Your good save unfortunately has suffered a bit since you chose a slightly lower stat for it, but at least you get the proficiency bonus, right? Your good save is +6. It succeeds 50% of the time.

The character has three stat boosts to assign. Do you want to get +3 to-hit, damage, and checks; +27 hp and improve your good save 15%; or improve one poor save 10% and the other 5%?
 

It's not really very well bounded, though, in this case, which is part of why this conversation is happening. Technically it's still on the rng, but it's using a 65% to 95% failure rate, rather than clustering around the middle.

That's not directly addressing my point. My point is that stellar stats are less necessary for the character's prime stats (Strength and Constitution) to be effective. A player doesn't have to dump his other saves to maximize his primary stats.
 

If you think bounded accuracy means good stats help less, then you fundamentally do not understand how bounded accuracy works. They help MORE.

Maximization of stats would occur with the '20' cap or without the '20' cap, it just sets the goal post and the norm. Just like in economics a cap encourages playing to the cap. Think the three point line in basketball, when it was introduced it limited the mid-range jumper and encouraged the close shot or the three point shot, and diminished the mid-range jumper. I think the same will happen here.
 

That's not directly addressing my point. My point is that stellar stats are less necessary for the character's prime stats (Strength and Constitution) to be effective. A player doesn't have to dump his other saves to maximize his primary stats.
I'll refer you to [MENTION=23935]Nagol[/MENTION] 's breakdown of it. And the rest of the number crunching in this thread. :) Because even if you go crazy with your stat allocation and take no feats, you're in a losing battle.
 

I'll refer you to [MENTION=23935]Nagol[/MENTION] 's breakdown of it. And the rest of the number crunching in this thread. :) Because even if you go crazy with your stat allocation and take no feats, you're in a losing battle.

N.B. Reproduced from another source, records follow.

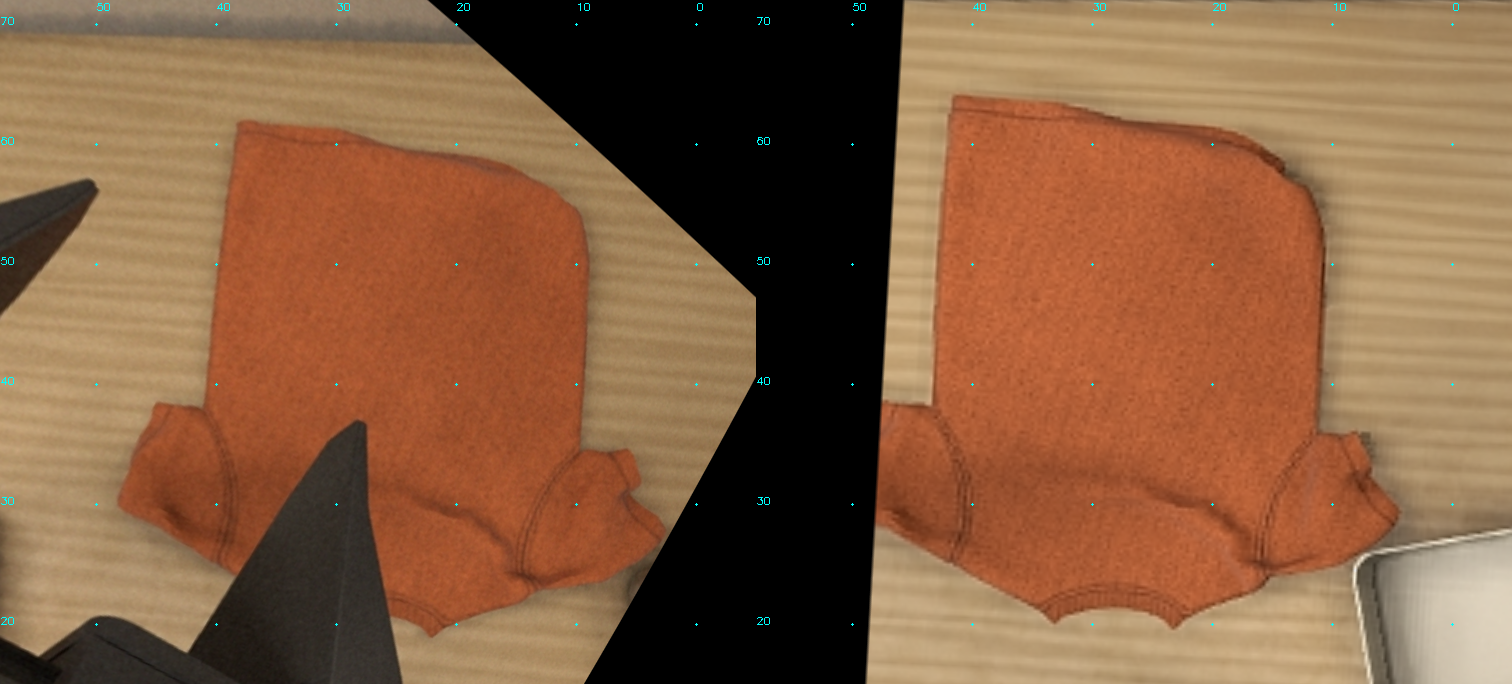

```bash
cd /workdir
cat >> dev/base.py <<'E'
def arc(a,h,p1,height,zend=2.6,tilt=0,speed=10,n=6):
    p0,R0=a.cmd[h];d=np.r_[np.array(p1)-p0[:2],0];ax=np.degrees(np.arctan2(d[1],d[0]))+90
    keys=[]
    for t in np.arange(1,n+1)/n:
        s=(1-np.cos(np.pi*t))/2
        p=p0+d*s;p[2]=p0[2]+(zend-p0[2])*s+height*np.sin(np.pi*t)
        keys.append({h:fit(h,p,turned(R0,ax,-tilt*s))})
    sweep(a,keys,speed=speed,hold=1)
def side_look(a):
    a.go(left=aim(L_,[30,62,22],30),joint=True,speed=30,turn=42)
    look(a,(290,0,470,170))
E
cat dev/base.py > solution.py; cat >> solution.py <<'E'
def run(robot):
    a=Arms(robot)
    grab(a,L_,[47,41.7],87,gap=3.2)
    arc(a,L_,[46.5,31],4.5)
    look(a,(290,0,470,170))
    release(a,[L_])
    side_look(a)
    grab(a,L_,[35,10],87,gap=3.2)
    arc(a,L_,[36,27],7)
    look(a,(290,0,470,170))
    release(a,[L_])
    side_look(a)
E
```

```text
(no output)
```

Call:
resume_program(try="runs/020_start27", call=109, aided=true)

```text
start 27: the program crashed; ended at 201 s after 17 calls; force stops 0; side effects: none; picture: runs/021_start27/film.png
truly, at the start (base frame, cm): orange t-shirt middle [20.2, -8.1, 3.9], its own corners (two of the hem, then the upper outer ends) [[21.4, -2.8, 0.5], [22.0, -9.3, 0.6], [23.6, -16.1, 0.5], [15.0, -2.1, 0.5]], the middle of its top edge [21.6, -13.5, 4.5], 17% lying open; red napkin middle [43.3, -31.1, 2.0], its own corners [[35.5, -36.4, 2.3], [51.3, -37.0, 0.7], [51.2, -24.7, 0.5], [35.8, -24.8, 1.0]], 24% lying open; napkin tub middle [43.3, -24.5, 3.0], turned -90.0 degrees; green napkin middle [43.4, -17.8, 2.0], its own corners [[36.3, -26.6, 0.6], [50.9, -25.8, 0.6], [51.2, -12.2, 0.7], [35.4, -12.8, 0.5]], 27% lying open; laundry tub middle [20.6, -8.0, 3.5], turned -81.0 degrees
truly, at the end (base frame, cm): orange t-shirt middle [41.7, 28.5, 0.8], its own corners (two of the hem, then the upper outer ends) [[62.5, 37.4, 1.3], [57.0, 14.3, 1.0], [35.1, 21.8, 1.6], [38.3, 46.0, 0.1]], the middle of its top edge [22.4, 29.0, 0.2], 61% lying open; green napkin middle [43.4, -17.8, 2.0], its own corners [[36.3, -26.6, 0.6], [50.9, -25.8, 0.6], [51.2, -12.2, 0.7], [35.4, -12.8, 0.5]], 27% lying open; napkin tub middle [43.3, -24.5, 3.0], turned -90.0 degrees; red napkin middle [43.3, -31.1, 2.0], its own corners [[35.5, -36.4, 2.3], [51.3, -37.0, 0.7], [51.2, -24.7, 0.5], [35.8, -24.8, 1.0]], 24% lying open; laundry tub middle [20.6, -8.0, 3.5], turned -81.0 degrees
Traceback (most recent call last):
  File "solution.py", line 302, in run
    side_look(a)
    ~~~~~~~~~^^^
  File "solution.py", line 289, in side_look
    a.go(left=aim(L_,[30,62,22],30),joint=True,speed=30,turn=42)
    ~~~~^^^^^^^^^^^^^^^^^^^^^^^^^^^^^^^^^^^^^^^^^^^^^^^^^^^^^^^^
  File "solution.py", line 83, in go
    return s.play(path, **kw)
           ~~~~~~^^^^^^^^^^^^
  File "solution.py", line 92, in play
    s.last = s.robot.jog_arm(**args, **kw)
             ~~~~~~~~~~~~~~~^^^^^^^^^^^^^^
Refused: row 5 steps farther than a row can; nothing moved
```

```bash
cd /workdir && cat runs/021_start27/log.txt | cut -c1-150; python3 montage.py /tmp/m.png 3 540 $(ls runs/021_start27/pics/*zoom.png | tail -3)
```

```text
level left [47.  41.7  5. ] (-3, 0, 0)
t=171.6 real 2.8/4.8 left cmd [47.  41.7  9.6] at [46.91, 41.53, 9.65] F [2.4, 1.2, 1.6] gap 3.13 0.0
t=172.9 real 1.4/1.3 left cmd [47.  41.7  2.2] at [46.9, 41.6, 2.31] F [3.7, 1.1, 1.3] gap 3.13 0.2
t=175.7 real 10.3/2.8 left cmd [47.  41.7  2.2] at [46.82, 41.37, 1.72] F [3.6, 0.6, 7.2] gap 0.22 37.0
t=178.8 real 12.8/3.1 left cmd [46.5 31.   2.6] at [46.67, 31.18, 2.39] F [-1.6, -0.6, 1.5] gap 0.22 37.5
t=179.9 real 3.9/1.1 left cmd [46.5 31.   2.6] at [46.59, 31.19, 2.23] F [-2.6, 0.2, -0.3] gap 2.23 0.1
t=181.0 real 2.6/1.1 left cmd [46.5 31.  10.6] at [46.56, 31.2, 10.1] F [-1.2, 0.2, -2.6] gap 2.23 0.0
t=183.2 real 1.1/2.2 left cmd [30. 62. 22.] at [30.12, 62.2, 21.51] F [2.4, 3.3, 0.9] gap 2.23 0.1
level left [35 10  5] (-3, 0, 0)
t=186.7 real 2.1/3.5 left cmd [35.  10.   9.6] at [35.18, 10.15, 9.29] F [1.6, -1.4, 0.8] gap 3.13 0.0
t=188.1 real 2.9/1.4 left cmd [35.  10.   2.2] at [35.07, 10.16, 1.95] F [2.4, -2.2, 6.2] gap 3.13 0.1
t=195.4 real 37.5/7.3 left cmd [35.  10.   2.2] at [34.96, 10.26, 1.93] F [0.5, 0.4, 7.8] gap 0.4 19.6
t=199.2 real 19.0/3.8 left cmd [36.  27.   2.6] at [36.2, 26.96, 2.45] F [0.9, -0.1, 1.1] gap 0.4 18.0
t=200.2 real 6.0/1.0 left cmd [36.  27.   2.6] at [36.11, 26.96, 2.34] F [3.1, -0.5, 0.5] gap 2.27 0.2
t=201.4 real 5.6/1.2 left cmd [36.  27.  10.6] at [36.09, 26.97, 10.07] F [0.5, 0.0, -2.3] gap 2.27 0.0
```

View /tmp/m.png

I don't think that just doing number crunching is going to give you anything more than myopic results. With spells like dominate person as listed in the basic rules and its potential number of retries on the save along with the concentration mechanics, I think the analysis is going to be a lot more complex and I think the results a lot less dire. I think, in play, we may see a lot of short duration effects from the spellcasters' PC-neutralizing spells and I'm fine with that. It creates a more interesting balance between the spellcaster having to bet the farm on an feast-or-famine spell (with all save or die spells tending toward famine in 1e/2e as the target got more powerful) and having encounter-ending spells be too powerful.